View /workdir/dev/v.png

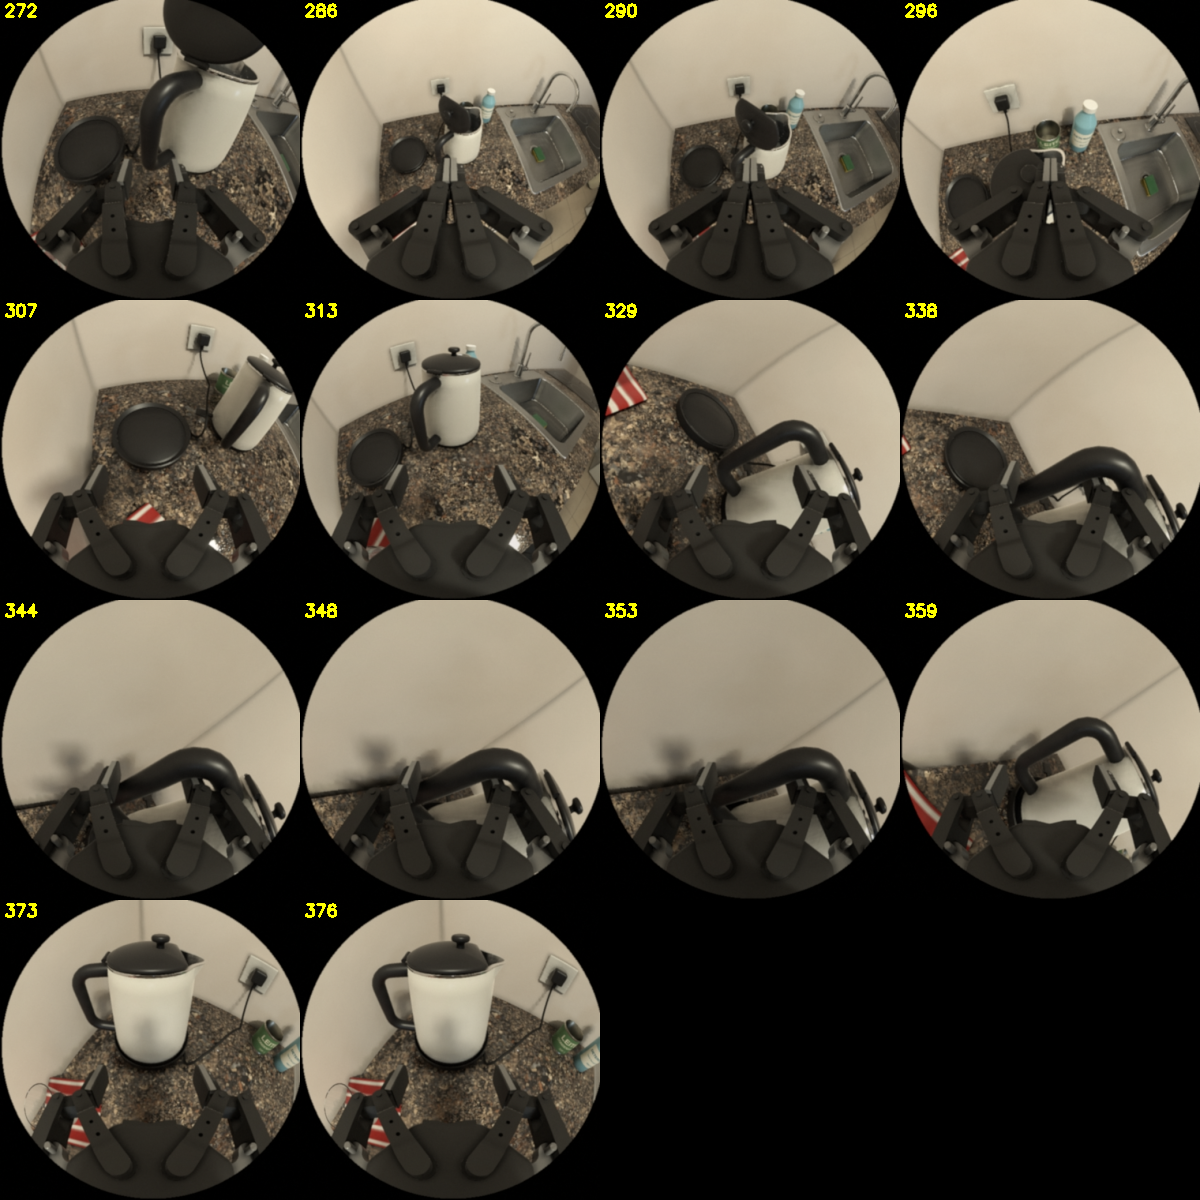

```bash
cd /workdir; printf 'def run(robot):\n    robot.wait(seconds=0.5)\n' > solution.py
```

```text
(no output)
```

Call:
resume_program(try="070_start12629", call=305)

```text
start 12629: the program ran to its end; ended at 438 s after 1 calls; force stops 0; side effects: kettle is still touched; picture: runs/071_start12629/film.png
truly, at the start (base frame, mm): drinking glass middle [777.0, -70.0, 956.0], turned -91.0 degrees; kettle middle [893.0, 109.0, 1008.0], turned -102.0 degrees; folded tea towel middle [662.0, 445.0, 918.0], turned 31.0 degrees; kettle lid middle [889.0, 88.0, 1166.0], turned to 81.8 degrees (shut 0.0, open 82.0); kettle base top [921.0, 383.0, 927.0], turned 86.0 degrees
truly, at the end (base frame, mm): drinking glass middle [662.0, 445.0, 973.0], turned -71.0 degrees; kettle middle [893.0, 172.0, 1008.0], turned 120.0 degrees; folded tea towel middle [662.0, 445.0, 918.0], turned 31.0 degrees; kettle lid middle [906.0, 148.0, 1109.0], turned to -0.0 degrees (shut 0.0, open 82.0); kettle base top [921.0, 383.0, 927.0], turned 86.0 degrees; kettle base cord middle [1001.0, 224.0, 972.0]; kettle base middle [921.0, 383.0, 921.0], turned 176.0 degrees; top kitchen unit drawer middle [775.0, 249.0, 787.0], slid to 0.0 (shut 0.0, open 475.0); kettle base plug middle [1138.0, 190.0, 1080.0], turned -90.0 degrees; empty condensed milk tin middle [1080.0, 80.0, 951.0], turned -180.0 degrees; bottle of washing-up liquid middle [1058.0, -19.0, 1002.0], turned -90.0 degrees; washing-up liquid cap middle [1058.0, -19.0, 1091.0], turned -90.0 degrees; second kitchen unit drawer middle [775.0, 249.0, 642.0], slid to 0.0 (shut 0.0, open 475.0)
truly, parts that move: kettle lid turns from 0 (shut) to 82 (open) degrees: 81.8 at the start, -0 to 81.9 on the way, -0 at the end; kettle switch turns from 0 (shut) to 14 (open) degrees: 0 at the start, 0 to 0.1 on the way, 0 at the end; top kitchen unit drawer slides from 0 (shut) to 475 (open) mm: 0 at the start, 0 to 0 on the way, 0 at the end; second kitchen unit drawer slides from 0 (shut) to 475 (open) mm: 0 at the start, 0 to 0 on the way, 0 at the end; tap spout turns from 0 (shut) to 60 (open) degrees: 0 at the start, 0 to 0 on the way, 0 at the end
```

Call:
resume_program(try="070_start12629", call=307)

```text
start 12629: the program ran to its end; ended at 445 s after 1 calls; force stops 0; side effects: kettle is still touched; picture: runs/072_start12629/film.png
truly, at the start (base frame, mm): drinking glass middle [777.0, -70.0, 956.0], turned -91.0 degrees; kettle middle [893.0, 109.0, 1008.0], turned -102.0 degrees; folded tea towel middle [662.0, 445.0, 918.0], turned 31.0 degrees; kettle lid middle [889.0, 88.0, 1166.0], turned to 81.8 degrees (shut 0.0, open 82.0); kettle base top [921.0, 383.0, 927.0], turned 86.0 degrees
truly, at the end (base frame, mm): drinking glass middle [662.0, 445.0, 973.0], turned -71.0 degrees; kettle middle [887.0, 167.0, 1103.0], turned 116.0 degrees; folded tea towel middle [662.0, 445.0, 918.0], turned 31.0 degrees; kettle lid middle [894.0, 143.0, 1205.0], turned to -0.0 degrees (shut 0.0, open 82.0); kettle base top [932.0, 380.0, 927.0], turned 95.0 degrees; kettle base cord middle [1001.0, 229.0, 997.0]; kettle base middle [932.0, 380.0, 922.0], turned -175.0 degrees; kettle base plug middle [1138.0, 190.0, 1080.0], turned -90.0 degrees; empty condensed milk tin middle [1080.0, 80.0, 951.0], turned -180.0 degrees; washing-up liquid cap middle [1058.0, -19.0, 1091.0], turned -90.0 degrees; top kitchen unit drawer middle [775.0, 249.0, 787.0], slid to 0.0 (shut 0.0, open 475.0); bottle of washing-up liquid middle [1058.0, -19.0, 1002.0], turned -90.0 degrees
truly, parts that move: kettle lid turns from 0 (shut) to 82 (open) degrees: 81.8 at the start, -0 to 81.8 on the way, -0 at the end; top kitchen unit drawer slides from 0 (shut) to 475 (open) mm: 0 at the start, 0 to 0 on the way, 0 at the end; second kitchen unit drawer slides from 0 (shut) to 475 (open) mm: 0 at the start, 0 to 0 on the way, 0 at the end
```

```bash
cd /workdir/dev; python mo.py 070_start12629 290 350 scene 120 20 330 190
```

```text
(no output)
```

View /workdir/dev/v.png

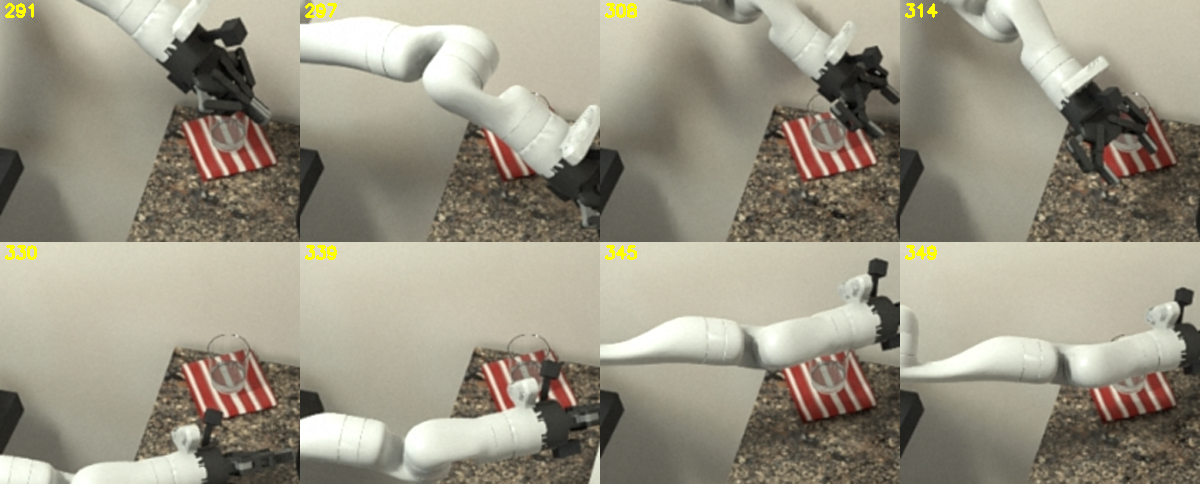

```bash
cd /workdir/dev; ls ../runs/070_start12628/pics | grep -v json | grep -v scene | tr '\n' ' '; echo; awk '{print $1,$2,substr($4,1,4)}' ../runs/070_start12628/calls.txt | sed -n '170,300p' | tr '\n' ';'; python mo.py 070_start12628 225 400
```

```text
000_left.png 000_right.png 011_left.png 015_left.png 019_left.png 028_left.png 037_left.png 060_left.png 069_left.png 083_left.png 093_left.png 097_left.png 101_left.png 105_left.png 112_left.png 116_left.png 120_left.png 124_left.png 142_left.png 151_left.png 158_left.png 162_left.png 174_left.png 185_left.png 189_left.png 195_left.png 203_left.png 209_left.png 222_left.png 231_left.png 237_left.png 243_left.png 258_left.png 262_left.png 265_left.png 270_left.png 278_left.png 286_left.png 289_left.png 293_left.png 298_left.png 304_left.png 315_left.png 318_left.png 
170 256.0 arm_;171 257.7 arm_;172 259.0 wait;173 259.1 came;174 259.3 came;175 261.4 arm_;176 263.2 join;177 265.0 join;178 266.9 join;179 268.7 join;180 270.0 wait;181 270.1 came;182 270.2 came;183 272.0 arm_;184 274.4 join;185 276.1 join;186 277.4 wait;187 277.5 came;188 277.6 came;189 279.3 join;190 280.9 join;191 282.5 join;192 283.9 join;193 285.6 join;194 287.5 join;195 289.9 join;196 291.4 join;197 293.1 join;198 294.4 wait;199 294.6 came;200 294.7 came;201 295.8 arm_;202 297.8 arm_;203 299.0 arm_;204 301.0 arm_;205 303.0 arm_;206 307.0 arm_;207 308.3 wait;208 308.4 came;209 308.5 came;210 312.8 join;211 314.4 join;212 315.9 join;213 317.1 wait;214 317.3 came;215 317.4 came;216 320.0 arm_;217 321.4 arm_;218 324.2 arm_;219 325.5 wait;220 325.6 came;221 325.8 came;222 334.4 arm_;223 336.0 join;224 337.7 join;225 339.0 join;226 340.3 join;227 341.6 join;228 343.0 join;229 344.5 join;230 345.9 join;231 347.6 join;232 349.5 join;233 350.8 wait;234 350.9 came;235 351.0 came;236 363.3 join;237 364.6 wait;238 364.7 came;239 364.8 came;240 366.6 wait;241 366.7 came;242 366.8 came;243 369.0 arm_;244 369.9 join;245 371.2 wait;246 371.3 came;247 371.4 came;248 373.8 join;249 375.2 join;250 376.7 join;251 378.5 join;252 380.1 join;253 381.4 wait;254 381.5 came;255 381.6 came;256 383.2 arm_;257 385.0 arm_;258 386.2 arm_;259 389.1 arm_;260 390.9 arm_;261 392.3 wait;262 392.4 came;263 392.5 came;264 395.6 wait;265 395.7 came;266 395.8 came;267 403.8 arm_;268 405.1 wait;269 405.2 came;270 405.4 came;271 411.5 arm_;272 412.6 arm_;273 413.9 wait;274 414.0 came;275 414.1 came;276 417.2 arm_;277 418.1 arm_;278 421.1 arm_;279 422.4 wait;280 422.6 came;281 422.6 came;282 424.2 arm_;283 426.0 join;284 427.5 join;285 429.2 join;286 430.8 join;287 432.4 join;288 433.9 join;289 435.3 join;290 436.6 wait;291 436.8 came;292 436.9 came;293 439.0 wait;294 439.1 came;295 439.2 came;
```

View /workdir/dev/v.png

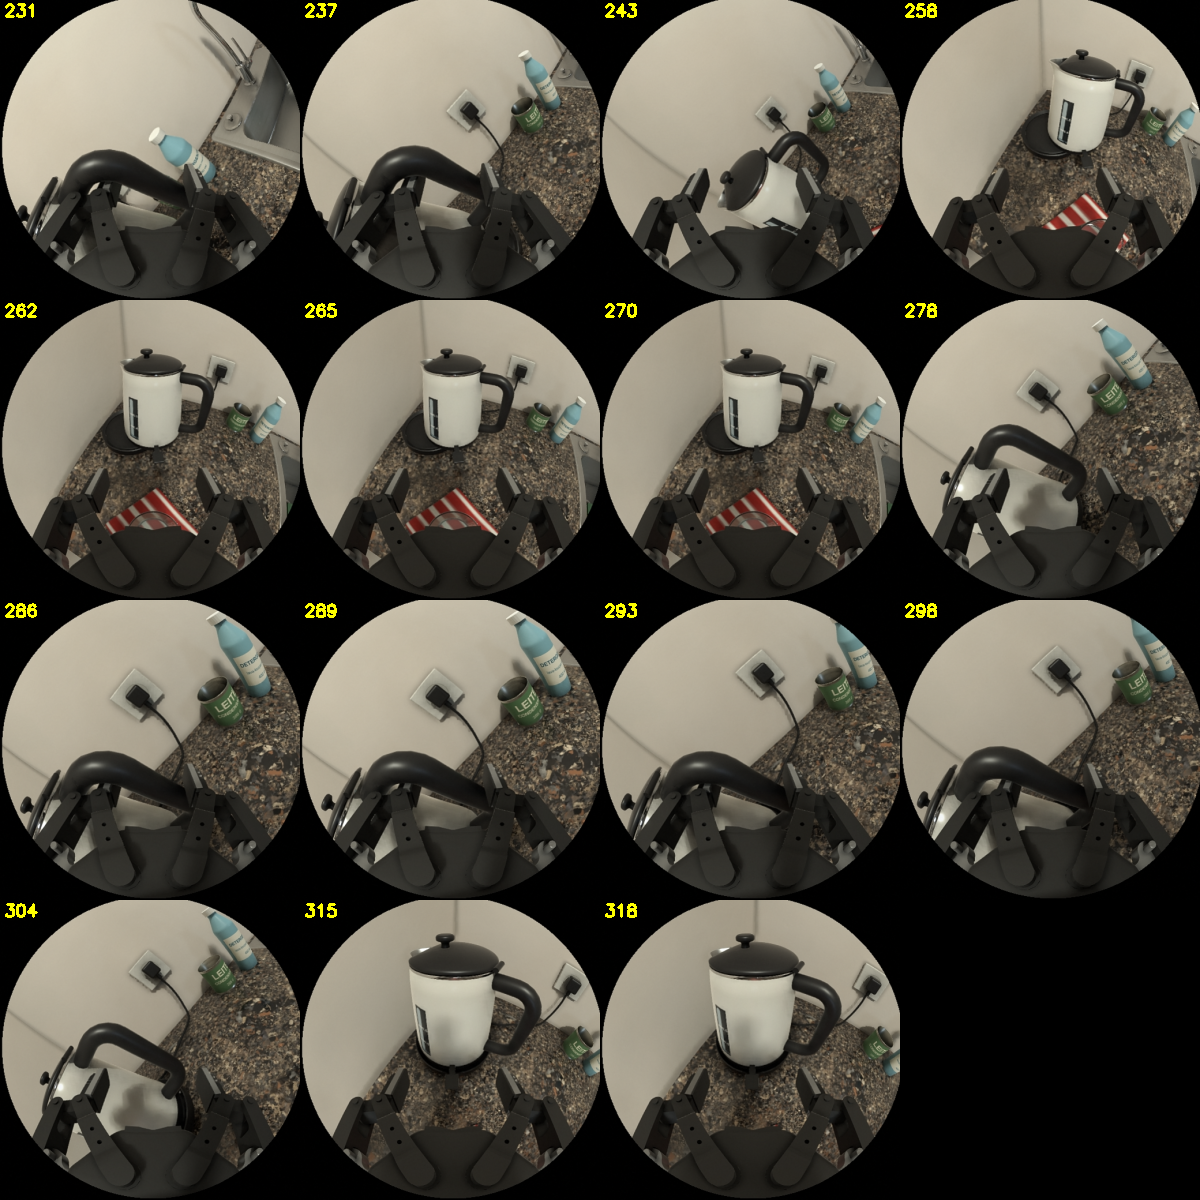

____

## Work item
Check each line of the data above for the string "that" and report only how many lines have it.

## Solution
2